I regularly do core and HIIT workouts via YouTube. And I've found an amazing live streamed weekly meditation. I've enjoyed many nice DJ sets via YT, and laughed at old clips from MTV's Beavis and Butthead, and some Swedish 1980's TV.

Giant chunks of my precious time have been hijacked by YT. I've tumbled down countless rabbit holes; winding tunnels of trivia, often related to semi-obscure indie bands I used to like in the nineties. If you're old enough to remember indie before it was called indie.

And those fucking psychic algorithms know me better than I know myself, they keep my eyeballs there, by presenting me with one irresistible clip after another. Pavement playing at Glastonbury in 1998! A rare interview with the badass singer of Daisy Chainsaw. A brief history of shoegaze. Whatever happened to Mazzy Star. Or Mikki and Emma from Lush.

YouTube doesn't trigger me in the way that instagram does. It doesn't make me feel like a loser, or at least not in the sense of 'everyone's having so much fun and I'm not invited.' It doesn't make me feel that everyone's so doing so much better. It doesn't creep down into my brainstem and trigger the caveman status-seeking me.

But it still makes me feel like a loser. Because of my lack of self-control and will power. But honestly, none of us stand a chance!


It's most definitely a time thief, and a concentration destroyer like all other (anti) social media.

I absolutely need to further limit my time spent there. I also hate that also YouTube turned to the short video format that made TikTok a giant cash cow. Fortunately, it's possible to disable those.

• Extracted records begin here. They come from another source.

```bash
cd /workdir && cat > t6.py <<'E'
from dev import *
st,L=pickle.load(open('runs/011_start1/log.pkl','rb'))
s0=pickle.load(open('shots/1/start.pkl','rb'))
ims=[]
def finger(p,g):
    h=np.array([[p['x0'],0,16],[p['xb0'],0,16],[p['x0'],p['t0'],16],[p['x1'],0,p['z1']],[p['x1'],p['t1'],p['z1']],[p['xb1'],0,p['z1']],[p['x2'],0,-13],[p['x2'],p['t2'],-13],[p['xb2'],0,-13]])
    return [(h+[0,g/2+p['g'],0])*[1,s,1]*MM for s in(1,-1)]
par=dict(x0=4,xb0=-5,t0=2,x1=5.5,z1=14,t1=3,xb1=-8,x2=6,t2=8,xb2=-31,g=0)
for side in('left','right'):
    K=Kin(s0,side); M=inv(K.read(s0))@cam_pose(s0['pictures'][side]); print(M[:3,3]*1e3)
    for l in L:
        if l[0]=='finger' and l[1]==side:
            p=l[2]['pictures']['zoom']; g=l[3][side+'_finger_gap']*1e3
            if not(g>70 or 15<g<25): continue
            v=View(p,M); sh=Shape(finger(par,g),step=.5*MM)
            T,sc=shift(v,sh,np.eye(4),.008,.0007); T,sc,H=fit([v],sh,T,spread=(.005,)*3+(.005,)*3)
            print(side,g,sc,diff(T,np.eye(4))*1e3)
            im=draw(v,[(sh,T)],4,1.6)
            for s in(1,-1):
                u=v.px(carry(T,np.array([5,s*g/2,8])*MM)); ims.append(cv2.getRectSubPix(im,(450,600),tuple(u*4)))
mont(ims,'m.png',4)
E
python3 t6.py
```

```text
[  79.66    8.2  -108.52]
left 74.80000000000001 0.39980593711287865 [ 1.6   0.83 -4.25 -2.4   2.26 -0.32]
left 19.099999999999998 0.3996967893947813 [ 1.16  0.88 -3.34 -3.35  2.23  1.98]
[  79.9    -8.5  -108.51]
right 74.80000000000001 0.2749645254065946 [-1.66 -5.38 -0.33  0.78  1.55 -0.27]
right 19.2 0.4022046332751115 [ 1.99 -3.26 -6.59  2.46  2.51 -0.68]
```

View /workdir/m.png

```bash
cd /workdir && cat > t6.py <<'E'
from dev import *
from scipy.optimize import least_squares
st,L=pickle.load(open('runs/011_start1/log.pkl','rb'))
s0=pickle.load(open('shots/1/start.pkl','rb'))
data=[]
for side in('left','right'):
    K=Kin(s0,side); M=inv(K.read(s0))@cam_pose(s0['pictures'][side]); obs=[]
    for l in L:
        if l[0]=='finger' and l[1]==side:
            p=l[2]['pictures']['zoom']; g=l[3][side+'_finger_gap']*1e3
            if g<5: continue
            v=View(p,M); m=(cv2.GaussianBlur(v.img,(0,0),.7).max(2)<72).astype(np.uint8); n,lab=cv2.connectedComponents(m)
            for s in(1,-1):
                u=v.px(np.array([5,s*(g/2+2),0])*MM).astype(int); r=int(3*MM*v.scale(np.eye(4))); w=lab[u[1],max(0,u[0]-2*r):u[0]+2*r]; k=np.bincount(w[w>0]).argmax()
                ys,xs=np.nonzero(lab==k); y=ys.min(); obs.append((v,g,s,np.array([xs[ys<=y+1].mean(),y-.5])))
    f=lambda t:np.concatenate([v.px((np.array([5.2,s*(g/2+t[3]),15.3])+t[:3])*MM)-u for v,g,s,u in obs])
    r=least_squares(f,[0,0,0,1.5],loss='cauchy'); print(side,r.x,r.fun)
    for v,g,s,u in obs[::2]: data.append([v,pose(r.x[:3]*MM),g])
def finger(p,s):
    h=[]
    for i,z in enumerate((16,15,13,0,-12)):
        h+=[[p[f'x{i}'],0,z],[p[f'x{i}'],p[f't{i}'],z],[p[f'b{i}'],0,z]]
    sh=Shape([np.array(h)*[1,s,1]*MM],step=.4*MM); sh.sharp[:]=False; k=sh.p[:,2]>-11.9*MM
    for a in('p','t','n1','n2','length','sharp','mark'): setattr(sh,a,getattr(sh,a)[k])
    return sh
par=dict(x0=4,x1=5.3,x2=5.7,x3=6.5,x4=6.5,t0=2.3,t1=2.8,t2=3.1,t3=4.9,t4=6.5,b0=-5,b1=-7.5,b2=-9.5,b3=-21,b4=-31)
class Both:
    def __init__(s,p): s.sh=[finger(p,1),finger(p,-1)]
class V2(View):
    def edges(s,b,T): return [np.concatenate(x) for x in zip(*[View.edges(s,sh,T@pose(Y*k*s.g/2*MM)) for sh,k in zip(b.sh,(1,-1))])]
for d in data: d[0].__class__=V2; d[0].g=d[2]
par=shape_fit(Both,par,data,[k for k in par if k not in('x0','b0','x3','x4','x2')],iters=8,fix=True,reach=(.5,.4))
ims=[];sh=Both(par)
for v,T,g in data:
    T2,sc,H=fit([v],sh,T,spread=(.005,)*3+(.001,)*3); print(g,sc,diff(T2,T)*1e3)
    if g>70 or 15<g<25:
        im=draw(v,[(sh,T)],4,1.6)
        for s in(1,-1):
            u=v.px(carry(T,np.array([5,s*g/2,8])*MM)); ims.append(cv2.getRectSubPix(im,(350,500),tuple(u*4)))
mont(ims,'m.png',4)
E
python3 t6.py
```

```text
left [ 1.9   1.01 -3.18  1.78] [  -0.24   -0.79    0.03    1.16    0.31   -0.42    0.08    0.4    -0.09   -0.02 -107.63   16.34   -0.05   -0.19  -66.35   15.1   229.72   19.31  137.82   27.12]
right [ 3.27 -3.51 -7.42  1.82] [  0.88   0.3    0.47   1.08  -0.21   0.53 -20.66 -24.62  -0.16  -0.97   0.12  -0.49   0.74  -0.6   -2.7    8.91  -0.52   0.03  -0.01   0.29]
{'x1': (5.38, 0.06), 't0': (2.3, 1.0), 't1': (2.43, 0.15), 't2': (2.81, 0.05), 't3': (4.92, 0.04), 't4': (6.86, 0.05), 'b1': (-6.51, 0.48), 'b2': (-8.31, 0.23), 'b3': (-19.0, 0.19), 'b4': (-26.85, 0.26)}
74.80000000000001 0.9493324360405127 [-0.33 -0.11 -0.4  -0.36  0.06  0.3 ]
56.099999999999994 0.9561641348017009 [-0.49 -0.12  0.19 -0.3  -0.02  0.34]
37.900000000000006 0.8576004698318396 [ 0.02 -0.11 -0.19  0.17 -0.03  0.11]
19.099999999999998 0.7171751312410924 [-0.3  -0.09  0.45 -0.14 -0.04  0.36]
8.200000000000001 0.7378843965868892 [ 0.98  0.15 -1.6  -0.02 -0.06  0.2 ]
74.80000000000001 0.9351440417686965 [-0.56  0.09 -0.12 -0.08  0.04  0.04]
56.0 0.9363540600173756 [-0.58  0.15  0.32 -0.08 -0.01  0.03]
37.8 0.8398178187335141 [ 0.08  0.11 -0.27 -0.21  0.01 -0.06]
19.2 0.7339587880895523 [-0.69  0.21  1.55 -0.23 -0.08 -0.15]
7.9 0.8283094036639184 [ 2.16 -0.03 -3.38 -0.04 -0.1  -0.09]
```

There's one YT channel thought, that I've been following for a few years now, with incredibly pro-social content.

Soft White Underbelly is a channel by photographer Mark Laita. He started interviewing people on Skid Row, a rough neighborhood in downtown Los Angeles, a sort of open air drugmarket/tent city, filled with tragedy, violence, prostitution and gangs. It's a place where the US opioid epidemic plays out in the open.

After watching a handful of videos it becomes clear that trauma and/or mental illness is at the core of EVERY single homeless drug addict you might have stumbled upon. The immensity of the trauma on display is absolutely devastating! Here we clearly see the evidence of karma (in the sense of cause and effect) and original sin (as in intergenerational trauma).

We can see what racism, sexism and capitalism do the people.

If we want to, we can see that free will is a myth. Nobody chooses to end up living in a tent on Skid Row, abandoning their children and injecting fentanyl into infected abscesses.

Some of these 'broken' people are amazing storytellers. For many of them, drugs probably saved their lives.

It's depressing content, for sure. But there are also amazing tales of healing and redemption.

It's evidence of what happens when you try to run from pain instead of facing it.

And it echoes the yogic truth that craving is at the root of our suffering.

Of course, it serves up loads of cautionary tales about where addiction can take you. And the social media apps are designed to be just as addictive as opiates.


These days Mark has widened his scope and is now interviewing all kinds of people. It's a really beautiful and worthy project.


But now I'm going to install Freedom. Because I do need to spend less time online in general.